Mistake 1: Treating Wi-Fi Like It Is the Whole Internet

When people say “the internet keeps dropping out,” the real issue is often Wi-Fi, not the NBN service. Wi-Fi is the wireless hop between your device and router. Your internet service is the connection from your provider to the modem or network equipment. If a laptop drops out on Wi-Fi but a device plugged in by Ethernet stays stable, the fault is probably inside the home.

Before replacing your plan or blaming your provider, test a wired connection where possible. NBN troubleshooting guidance lists common in-home Wi-Fi issues such as appliances interfering with signal, out of date router firmware, and a plan that may not support the number of connected devices being used. 

Fix: Put your main work computer on wired Ethernet where practical. If the room has no suitable outlet, a registered cabler can install a proper data point. This is cleaner and more reliable than loose leads under rugs.

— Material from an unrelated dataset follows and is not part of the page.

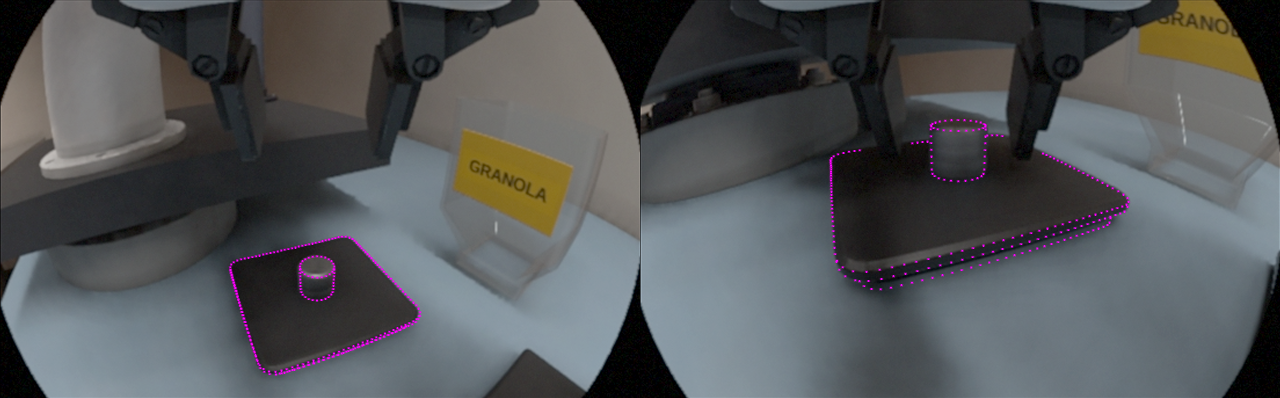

Mistake 2: Putting the Router Where It Is Convenient, Not Where It Works

A router hidden in a TV cabinet, laundry cupboard, garage, or corner bedroom has to push signal through walls, appliances, glass, metal, and furniture. That may be fine for scrolling. It is not ideal for back to back Zoom calls, remote desktop sessions, file uploads, or cloud accounting.

A common Moreton Bay setup is the modem near the NBN entry point, then the home office at the opposite end of the house. Kitchens, bathrooms, block walls, large mirrors, air conditioners, and aquariums can weaken Wi-Fi. NBN’s notes mention microwaves and fish tanks as possible sources of interference.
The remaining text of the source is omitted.